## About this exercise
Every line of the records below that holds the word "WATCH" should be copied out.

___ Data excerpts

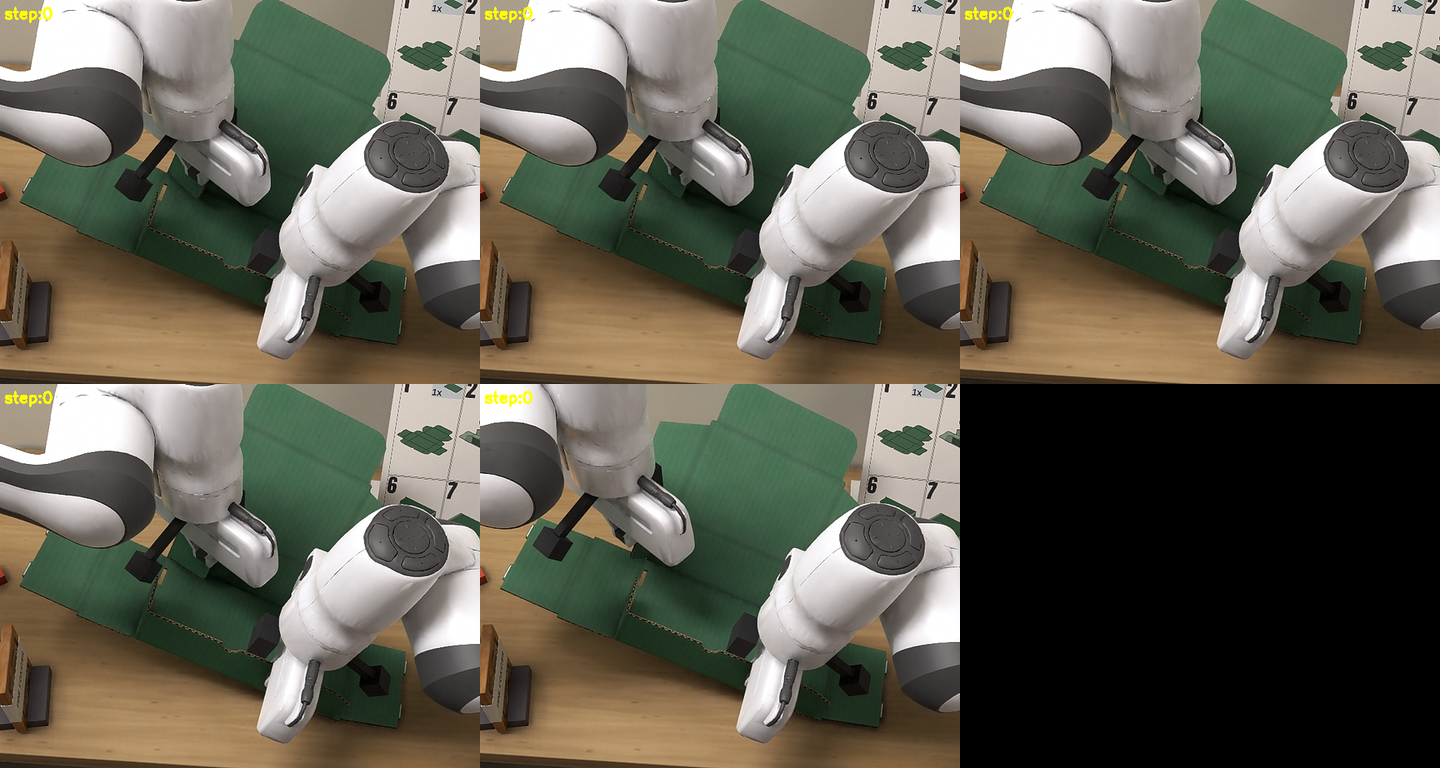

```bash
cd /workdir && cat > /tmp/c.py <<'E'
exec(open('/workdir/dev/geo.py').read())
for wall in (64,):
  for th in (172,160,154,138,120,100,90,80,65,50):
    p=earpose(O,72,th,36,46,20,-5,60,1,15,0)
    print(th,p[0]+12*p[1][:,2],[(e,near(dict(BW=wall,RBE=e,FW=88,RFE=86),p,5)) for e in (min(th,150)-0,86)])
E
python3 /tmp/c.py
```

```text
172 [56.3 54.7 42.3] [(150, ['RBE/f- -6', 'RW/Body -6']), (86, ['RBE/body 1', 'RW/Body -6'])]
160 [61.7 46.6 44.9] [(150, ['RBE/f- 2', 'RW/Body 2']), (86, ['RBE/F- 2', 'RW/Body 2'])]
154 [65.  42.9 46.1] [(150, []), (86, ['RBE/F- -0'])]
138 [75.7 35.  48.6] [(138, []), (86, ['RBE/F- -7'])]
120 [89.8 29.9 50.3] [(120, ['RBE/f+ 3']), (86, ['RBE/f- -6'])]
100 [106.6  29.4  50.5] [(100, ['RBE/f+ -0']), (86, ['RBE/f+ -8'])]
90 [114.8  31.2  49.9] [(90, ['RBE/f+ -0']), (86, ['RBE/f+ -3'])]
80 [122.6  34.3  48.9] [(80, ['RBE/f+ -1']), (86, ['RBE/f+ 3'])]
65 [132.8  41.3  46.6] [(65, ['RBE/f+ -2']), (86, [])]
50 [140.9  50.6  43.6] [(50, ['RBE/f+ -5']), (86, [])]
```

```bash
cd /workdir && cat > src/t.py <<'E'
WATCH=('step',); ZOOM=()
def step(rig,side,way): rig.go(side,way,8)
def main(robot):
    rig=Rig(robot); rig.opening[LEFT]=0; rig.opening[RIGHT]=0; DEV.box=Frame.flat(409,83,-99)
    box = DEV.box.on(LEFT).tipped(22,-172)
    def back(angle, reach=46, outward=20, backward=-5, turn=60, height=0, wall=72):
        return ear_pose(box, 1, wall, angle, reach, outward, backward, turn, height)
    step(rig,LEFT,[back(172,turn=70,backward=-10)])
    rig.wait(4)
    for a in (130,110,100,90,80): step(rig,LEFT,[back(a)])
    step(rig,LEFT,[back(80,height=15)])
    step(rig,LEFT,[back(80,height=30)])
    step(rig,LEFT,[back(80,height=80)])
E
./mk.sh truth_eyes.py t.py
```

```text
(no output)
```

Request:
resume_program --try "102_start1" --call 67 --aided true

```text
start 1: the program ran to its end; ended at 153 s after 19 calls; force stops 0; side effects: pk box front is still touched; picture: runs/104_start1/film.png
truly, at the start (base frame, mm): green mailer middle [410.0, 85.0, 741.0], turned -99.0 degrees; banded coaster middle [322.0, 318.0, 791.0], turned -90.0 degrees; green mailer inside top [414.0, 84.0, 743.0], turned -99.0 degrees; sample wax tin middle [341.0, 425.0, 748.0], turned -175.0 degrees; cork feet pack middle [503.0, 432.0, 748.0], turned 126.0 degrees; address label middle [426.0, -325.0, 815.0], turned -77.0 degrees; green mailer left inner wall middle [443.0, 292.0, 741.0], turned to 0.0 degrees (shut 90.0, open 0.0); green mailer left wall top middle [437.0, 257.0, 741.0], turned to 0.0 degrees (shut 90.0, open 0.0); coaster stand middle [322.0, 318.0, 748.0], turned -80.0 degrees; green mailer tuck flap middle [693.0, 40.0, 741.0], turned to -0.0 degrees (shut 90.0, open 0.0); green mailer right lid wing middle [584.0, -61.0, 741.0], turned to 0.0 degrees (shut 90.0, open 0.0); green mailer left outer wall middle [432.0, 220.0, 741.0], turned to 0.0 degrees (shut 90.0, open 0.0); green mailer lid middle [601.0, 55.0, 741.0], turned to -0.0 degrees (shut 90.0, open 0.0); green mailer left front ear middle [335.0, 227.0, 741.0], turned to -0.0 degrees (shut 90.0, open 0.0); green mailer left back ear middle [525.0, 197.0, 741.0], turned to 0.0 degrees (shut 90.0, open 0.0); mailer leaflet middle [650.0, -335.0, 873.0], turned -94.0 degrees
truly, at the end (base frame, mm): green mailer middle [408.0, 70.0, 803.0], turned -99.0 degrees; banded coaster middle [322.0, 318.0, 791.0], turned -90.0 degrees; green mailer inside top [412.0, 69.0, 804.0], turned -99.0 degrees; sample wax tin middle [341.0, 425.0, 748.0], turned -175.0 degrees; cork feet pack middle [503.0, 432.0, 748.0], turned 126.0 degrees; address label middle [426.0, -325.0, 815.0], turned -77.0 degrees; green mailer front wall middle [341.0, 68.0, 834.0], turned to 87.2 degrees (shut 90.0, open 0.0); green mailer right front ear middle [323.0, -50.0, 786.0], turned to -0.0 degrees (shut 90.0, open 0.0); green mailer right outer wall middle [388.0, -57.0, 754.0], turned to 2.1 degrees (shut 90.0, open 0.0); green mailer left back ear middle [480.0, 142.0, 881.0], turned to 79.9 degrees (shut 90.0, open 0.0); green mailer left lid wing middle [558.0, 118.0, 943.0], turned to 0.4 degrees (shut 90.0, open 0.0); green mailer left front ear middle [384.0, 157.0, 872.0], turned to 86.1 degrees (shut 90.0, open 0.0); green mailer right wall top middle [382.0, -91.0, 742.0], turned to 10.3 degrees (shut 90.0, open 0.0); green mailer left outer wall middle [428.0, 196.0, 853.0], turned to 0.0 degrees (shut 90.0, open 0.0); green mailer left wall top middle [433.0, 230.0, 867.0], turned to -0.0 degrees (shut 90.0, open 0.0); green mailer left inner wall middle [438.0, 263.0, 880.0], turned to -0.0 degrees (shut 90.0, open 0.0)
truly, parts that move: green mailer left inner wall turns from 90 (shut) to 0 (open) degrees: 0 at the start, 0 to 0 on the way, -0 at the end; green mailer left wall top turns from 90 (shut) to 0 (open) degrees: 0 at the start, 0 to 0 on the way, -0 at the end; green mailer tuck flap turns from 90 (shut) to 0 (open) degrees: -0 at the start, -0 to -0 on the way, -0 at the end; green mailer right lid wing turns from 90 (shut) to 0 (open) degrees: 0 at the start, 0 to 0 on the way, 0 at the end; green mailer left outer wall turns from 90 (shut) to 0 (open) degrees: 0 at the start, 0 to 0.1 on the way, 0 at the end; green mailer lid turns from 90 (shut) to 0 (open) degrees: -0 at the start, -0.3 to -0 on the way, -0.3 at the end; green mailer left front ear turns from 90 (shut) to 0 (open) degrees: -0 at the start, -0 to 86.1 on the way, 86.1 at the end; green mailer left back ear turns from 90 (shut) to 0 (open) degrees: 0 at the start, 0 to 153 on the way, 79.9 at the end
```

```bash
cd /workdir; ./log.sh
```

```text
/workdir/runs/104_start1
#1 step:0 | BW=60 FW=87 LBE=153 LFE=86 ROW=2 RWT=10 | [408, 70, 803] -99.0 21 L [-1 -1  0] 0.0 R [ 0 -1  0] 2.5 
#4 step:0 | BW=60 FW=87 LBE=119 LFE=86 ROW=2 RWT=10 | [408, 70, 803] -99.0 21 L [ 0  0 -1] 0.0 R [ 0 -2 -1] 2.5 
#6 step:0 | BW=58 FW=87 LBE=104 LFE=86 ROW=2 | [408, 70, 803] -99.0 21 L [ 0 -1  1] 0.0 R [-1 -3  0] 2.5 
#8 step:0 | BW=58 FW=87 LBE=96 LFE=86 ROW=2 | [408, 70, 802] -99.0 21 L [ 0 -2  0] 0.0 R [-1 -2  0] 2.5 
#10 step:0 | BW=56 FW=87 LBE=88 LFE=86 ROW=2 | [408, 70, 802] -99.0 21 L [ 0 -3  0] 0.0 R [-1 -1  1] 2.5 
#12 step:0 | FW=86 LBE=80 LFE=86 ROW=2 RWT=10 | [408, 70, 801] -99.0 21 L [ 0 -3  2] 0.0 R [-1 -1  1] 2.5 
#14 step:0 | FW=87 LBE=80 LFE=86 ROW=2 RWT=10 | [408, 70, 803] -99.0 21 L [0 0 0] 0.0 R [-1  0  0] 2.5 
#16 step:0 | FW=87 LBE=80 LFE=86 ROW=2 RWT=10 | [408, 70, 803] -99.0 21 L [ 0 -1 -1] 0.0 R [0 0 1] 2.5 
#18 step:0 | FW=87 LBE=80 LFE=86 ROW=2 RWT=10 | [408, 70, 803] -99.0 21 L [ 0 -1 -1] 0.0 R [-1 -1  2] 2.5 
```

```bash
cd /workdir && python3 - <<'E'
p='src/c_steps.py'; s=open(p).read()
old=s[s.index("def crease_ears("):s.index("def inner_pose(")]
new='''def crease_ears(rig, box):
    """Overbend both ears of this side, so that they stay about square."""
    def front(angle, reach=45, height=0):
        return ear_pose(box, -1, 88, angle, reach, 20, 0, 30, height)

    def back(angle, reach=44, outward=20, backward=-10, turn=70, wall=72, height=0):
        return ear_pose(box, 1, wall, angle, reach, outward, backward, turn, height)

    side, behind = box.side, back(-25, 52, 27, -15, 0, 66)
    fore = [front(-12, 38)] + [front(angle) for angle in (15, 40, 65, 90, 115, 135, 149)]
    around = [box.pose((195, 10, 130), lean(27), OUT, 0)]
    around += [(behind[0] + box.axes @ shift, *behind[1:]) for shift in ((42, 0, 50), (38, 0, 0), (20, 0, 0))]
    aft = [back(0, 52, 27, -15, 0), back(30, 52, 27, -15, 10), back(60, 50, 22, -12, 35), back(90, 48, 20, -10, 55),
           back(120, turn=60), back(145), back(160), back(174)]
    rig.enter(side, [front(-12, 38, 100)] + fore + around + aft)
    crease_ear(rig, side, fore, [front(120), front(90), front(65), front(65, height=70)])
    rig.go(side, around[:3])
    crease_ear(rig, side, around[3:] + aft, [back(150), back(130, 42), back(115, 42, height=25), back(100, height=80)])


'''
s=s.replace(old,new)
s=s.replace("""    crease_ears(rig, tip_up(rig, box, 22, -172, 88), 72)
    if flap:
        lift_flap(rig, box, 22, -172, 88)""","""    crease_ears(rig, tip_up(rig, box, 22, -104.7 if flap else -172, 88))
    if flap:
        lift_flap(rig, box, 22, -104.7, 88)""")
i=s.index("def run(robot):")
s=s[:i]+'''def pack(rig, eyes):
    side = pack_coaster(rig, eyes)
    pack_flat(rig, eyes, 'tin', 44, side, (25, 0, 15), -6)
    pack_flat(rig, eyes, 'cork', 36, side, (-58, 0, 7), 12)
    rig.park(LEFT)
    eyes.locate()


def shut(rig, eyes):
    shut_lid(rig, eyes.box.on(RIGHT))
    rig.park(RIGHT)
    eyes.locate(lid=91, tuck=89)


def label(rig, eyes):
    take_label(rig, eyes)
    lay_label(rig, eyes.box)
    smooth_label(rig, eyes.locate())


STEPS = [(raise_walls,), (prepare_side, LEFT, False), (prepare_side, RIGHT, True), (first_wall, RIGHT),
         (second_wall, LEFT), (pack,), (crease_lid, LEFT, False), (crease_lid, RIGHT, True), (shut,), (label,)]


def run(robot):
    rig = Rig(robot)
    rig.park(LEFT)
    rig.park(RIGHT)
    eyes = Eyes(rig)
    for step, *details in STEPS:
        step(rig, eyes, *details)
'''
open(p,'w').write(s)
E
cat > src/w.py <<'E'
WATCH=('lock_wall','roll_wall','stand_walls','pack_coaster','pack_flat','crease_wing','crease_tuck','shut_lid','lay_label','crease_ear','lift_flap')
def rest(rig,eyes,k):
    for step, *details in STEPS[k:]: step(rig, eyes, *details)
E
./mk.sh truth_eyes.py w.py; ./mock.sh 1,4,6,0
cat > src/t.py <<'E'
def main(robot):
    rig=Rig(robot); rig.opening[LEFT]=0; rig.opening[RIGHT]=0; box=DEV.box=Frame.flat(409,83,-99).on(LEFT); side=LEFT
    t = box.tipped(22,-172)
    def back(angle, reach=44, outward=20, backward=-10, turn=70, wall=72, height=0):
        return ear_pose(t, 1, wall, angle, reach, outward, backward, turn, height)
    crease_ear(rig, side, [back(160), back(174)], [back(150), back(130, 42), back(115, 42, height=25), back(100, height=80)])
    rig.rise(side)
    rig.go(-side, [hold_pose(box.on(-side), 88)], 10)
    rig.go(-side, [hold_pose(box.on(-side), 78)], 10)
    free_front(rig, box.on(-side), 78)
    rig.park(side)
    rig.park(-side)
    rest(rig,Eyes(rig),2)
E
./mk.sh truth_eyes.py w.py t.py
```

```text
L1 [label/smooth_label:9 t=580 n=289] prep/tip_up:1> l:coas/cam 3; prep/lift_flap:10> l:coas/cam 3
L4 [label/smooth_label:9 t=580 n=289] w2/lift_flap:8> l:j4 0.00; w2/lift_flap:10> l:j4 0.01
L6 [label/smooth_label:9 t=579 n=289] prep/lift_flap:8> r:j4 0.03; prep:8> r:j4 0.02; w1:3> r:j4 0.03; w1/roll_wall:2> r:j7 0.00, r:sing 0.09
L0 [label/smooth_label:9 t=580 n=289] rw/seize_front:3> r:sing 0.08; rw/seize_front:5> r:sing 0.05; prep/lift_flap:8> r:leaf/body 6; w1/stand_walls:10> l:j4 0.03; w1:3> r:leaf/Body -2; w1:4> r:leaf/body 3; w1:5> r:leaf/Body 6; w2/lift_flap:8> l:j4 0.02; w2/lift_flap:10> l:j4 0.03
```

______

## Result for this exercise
WATCH=('step',); ZOOM=()
WATCH=('lock_wall','roll_wall','stand_walls','pack_coaster','pack_flat','crease_wing','crease_tuck','shut_lid','lay_label','crease_ear','lift_flap')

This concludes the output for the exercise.